I met Vlado [Meller]. It was a chance meeting on 9th Avenue at this Italian Restaurant we both liked. Vlado was working at Sony [Mastering] and it was only a few blocks from my studio at the Film Center Building. It was really his inspiration and his generosity that got me into mastering, because after meeting Vlado I realized, wow, this is something where I could make a really big impact on the overall picture of sound. It really seemed to speak to me and all my proclivities and everything I had done in my life up to that point, being a composer and looking at the big picture. A year after meeting him, I decided I wanted to do mastering and changed my whole studio around in New York. I started learning everything I could from Vlado and for the last seven years, in my [New York] studio, just did mastering. That’s really how it happened for me.
Did you have to start over again at that point, as far as clientele and getting the word out that you’re doing mastering instead of recording?
Yeah.

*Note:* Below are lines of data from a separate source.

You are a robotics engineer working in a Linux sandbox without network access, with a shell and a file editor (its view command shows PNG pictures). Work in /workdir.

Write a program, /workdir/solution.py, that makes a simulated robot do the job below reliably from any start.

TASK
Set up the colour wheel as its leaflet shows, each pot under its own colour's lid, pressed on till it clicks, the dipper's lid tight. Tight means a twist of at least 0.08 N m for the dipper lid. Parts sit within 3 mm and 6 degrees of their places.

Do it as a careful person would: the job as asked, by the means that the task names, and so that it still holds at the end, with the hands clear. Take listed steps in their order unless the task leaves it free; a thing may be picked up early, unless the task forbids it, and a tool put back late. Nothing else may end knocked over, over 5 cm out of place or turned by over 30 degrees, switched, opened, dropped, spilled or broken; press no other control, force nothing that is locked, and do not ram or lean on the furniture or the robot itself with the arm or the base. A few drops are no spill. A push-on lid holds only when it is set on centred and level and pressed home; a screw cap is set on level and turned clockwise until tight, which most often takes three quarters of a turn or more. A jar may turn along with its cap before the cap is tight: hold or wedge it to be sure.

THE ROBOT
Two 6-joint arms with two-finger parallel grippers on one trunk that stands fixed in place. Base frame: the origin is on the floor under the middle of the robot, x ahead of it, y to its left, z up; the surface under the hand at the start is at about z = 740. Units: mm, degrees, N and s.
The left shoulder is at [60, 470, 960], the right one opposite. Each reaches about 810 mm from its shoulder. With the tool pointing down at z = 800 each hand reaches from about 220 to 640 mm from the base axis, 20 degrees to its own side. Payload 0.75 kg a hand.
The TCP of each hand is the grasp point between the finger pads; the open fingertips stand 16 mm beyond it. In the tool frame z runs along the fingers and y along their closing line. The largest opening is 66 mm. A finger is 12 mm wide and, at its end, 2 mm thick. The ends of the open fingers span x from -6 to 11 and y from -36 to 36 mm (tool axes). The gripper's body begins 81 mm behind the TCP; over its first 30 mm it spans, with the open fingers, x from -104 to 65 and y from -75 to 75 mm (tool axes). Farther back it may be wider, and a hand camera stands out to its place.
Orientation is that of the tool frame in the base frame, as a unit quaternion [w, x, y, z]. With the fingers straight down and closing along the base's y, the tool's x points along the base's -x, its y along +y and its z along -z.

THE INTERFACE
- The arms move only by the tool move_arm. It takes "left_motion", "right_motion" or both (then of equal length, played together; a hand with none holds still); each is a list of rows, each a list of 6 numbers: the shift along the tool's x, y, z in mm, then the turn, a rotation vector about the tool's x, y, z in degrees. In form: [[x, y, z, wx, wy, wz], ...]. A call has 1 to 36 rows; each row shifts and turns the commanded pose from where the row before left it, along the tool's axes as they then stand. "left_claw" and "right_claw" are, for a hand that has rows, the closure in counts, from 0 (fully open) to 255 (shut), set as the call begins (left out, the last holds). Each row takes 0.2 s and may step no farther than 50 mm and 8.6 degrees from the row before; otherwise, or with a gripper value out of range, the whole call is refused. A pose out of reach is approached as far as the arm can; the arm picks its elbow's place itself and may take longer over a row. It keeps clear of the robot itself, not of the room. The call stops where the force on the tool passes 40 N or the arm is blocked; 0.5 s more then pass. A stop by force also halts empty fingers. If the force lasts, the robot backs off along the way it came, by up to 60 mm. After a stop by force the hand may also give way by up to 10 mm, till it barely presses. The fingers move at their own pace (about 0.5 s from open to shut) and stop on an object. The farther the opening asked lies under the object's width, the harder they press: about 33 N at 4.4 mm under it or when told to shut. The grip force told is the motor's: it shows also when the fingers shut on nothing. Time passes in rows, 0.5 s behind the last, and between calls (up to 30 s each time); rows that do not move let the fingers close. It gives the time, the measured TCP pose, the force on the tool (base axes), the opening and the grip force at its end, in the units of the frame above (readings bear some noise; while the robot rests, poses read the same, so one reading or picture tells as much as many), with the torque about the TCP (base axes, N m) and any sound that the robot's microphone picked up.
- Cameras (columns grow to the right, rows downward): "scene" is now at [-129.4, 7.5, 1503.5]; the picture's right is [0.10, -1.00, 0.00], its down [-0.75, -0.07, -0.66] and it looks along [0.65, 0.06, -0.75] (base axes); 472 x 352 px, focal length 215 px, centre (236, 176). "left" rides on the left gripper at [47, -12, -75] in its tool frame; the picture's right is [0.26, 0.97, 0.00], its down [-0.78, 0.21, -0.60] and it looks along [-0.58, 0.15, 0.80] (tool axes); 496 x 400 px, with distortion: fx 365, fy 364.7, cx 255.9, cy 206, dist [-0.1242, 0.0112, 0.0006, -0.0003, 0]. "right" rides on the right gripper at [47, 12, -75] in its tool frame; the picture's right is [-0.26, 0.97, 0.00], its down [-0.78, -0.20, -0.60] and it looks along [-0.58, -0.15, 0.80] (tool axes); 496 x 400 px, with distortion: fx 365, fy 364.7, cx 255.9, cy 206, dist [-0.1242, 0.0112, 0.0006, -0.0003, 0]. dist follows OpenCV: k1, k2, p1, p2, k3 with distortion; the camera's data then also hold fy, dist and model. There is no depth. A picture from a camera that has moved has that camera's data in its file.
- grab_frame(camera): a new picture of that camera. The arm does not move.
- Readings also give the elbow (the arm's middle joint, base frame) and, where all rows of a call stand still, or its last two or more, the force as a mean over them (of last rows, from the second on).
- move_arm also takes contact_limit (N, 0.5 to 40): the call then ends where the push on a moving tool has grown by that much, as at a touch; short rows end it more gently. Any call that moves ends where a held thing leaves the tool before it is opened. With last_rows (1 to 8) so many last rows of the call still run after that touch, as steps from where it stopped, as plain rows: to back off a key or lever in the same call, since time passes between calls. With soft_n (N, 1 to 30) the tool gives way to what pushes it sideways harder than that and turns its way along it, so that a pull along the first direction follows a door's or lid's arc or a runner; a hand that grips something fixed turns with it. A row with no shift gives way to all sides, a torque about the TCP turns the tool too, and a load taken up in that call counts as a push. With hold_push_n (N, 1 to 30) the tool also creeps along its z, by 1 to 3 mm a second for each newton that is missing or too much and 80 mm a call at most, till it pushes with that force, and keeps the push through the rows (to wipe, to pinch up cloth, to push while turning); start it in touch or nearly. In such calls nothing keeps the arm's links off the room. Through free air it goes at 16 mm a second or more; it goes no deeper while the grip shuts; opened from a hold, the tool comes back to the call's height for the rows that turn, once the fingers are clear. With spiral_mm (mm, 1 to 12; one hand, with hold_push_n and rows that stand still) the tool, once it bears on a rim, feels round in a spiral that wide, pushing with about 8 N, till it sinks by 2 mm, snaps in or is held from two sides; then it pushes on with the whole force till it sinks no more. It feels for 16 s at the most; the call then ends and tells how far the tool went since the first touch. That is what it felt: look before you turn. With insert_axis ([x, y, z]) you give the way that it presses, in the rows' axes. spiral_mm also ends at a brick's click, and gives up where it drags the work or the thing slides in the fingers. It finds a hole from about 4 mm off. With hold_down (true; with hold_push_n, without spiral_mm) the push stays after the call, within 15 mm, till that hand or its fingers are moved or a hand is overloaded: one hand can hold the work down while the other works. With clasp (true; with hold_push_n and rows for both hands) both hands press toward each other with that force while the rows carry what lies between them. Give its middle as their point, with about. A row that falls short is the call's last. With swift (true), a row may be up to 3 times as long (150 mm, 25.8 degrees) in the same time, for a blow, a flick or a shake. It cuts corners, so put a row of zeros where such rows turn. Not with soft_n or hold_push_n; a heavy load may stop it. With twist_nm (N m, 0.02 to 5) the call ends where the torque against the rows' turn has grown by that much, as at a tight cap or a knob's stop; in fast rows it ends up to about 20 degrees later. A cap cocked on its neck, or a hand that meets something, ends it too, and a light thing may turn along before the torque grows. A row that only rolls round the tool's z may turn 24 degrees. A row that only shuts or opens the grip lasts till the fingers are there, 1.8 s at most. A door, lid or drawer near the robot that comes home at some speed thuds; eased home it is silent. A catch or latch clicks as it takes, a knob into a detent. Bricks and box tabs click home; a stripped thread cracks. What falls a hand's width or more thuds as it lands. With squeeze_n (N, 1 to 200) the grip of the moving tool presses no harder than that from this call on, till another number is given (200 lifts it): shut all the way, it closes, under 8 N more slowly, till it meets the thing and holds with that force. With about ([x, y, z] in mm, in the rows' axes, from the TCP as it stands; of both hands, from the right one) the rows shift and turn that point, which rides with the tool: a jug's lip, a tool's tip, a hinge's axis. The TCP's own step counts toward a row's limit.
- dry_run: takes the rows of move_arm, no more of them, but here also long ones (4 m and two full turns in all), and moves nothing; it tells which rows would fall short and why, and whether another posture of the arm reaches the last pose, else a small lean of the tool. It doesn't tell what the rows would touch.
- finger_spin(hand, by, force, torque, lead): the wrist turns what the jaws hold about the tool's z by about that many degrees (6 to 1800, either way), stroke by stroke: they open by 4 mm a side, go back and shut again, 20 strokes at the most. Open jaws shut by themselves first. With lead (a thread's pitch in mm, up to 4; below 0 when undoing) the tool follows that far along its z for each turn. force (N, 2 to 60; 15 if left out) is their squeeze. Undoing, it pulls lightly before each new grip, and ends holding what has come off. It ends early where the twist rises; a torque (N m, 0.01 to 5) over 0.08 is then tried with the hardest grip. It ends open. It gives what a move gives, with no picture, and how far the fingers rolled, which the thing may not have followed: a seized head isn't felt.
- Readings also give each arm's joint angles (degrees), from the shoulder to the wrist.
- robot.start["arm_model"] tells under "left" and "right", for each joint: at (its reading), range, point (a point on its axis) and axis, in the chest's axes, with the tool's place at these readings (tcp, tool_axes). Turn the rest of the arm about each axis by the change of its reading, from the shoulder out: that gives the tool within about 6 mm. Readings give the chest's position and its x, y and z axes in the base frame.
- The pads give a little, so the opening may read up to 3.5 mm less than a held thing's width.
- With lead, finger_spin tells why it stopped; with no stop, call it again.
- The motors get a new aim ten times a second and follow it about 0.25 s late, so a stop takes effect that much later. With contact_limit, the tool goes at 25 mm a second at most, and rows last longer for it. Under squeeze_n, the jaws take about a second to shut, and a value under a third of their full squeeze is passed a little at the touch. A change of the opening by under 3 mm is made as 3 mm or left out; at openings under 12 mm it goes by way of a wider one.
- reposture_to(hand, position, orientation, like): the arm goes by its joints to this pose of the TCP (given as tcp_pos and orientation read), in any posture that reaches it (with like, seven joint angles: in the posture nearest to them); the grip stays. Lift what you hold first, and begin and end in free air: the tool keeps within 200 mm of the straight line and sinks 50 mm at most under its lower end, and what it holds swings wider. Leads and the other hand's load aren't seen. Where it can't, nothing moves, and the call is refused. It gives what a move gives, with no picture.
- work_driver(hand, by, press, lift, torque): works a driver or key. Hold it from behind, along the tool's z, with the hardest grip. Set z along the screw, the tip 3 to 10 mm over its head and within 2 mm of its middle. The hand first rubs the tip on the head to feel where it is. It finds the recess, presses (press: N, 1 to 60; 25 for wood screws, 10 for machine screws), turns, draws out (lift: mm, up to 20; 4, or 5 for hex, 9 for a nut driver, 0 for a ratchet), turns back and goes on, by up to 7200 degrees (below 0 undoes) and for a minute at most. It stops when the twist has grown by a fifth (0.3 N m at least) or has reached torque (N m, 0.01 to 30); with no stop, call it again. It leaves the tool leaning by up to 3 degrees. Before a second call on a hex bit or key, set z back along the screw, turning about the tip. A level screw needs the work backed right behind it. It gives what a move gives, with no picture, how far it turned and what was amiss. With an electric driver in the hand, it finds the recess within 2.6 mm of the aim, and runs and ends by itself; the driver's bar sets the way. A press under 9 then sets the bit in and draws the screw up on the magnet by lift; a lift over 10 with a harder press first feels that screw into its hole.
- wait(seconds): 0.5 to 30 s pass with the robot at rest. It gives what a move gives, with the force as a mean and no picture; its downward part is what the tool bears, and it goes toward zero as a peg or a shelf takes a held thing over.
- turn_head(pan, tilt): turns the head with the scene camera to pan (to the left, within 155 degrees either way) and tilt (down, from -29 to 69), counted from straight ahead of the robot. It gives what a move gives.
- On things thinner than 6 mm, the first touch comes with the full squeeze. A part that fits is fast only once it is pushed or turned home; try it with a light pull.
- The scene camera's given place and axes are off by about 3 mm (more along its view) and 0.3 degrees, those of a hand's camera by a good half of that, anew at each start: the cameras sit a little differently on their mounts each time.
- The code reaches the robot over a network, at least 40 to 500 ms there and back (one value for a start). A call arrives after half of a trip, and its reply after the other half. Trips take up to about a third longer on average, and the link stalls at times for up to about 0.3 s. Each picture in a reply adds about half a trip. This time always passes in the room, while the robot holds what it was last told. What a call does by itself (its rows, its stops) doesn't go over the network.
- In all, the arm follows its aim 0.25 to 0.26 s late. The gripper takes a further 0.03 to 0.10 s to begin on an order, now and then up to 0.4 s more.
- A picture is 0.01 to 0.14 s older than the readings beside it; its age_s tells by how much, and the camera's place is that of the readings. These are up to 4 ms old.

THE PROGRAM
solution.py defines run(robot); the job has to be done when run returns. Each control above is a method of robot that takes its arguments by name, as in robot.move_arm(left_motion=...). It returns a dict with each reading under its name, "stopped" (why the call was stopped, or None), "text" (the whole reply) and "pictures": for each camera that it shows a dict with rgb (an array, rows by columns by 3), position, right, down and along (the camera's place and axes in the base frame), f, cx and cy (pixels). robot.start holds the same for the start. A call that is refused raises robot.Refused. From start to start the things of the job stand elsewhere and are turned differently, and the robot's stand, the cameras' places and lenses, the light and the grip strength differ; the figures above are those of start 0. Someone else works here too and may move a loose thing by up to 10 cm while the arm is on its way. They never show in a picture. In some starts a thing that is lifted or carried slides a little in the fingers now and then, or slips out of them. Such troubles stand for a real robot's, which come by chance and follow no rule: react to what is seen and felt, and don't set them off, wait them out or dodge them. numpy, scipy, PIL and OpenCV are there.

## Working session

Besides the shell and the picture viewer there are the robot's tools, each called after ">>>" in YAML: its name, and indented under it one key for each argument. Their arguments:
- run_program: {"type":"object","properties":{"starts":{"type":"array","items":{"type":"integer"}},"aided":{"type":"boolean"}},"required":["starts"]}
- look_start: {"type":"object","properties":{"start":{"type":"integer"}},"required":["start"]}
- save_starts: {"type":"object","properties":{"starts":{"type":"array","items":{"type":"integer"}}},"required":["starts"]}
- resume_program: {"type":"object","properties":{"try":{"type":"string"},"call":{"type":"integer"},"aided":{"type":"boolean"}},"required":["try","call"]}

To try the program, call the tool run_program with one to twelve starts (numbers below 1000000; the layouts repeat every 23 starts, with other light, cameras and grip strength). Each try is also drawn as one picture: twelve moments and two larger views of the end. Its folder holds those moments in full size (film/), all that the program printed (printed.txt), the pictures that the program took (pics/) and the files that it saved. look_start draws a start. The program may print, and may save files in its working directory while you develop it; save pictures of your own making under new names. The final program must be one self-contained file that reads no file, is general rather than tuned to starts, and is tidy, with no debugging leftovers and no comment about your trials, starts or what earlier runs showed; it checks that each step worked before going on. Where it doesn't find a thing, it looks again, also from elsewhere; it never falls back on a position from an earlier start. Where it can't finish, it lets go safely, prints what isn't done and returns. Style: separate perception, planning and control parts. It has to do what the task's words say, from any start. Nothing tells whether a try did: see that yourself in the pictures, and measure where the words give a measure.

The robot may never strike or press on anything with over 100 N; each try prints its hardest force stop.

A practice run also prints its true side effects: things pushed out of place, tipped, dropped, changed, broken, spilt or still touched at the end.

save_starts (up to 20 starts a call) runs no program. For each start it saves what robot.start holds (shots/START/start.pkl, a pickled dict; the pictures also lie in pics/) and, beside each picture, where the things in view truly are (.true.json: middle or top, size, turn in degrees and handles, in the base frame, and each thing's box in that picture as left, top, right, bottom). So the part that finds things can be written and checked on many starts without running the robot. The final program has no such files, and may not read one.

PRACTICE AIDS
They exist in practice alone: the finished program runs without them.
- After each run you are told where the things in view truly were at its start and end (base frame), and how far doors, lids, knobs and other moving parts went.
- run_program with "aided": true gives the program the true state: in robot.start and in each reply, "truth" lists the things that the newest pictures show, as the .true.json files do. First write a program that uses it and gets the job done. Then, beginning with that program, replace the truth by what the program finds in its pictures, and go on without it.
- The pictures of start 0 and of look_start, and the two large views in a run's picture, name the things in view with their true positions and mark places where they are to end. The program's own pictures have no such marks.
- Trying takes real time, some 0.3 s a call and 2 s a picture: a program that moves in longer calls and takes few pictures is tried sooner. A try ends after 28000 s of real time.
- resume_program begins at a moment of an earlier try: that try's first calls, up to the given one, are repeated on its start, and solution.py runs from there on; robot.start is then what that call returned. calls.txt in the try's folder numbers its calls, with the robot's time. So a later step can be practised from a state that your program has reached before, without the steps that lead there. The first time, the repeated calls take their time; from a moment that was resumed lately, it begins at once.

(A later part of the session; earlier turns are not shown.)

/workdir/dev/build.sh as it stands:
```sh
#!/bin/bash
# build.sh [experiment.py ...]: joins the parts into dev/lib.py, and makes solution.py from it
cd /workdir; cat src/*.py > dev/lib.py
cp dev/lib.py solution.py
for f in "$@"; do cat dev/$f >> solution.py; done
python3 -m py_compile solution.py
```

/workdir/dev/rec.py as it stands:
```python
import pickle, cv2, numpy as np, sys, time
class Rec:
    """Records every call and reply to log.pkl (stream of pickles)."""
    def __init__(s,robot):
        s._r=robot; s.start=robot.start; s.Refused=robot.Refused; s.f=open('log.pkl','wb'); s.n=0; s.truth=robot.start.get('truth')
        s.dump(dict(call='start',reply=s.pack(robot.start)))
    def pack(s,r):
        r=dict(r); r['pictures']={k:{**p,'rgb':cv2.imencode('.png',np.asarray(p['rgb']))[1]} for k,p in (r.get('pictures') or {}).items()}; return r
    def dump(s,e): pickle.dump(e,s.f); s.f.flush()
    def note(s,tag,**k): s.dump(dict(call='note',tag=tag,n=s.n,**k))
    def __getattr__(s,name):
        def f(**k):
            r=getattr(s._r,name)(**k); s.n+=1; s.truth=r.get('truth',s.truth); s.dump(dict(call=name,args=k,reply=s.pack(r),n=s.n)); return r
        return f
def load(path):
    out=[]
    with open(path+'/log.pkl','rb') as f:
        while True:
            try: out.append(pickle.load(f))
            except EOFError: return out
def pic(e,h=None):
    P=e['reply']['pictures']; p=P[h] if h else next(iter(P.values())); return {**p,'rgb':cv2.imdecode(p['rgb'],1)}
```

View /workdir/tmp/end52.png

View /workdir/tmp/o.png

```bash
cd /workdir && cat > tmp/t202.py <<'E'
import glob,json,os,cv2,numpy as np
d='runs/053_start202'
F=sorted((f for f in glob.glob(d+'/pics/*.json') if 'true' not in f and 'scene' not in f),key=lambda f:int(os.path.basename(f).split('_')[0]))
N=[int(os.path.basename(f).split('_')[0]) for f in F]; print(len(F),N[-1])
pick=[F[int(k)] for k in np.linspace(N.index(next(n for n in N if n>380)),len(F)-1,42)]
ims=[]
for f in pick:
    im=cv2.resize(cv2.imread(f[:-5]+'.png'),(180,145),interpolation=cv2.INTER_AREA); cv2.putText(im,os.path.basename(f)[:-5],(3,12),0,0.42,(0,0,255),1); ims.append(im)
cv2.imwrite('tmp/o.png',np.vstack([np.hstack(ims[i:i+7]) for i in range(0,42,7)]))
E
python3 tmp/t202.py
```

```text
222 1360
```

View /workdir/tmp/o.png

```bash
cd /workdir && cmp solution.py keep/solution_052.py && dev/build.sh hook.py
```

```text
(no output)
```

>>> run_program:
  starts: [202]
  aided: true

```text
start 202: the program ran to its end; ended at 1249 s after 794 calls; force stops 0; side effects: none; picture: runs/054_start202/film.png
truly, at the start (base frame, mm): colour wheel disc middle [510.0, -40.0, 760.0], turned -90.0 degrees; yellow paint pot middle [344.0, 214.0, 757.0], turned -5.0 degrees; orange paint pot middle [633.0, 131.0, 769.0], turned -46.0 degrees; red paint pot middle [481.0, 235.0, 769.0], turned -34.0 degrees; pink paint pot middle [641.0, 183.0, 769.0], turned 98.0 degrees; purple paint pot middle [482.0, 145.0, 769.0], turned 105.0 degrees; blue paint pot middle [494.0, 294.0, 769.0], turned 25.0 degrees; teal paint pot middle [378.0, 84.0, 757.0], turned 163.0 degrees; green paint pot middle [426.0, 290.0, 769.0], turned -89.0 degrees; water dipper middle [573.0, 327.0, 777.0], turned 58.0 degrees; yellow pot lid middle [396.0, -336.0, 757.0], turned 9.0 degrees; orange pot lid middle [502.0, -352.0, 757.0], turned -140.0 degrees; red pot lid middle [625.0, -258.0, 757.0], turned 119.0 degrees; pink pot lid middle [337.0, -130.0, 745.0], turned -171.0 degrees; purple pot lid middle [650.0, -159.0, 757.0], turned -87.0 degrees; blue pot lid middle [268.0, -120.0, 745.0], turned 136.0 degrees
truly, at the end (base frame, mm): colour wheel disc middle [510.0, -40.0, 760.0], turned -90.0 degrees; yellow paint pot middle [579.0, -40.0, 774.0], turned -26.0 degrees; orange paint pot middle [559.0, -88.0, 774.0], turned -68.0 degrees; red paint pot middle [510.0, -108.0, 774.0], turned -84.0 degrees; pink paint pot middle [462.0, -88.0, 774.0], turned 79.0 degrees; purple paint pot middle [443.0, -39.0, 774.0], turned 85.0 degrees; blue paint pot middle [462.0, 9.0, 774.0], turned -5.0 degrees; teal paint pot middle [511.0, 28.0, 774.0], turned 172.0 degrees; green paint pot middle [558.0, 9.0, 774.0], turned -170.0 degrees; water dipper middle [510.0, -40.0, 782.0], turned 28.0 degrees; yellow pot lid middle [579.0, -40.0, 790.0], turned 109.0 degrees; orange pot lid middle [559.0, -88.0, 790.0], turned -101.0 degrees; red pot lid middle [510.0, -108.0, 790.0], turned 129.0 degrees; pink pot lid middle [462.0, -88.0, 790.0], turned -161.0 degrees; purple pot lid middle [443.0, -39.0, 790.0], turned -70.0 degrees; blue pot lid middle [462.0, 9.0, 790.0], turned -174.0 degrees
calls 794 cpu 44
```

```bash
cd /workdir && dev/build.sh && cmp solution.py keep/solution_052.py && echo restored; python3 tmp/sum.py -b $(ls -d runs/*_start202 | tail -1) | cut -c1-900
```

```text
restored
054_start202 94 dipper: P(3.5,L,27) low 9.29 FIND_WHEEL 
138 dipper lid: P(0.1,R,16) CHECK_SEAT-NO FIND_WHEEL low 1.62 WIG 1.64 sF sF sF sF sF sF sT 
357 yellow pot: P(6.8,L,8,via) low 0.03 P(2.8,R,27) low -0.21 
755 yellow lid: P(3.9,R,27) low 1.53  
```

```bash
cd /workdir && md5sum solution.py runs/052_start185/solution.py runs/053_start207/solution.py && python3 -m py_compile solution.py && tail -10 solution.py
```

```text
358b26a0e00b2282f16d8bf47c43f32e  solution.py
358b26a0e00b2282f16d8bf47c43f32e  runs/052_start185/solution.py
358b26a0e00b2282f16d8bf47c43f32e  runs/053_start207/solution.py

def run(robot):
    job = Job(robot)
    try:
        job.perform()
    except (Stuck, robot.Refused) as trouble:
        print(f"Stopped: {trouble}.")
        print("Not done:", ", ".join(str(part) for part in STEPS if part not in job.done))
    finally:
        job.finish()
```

I was still doing a little bit of classical recording at that point, when people would ask me, but I was definitely getting the news out there that I was doing mastering. It was a complete change-around in the studio, and because it was such a change-around, I really understood how different the tracking room and the mixing room are from a mastering studio.
For me, [being a mastering engineer is] all I want to do. I just want to make great sounding masters, so I’ll take the time to learn about a piece of gear or what this plug-in does and I’ll read every little thing that they say about it, and then I’ll go on YouTube and search for who else is using this, and has the manufacturer made a video detailing this. I’ll really spend time learning about what I have because for me that’s time well spent.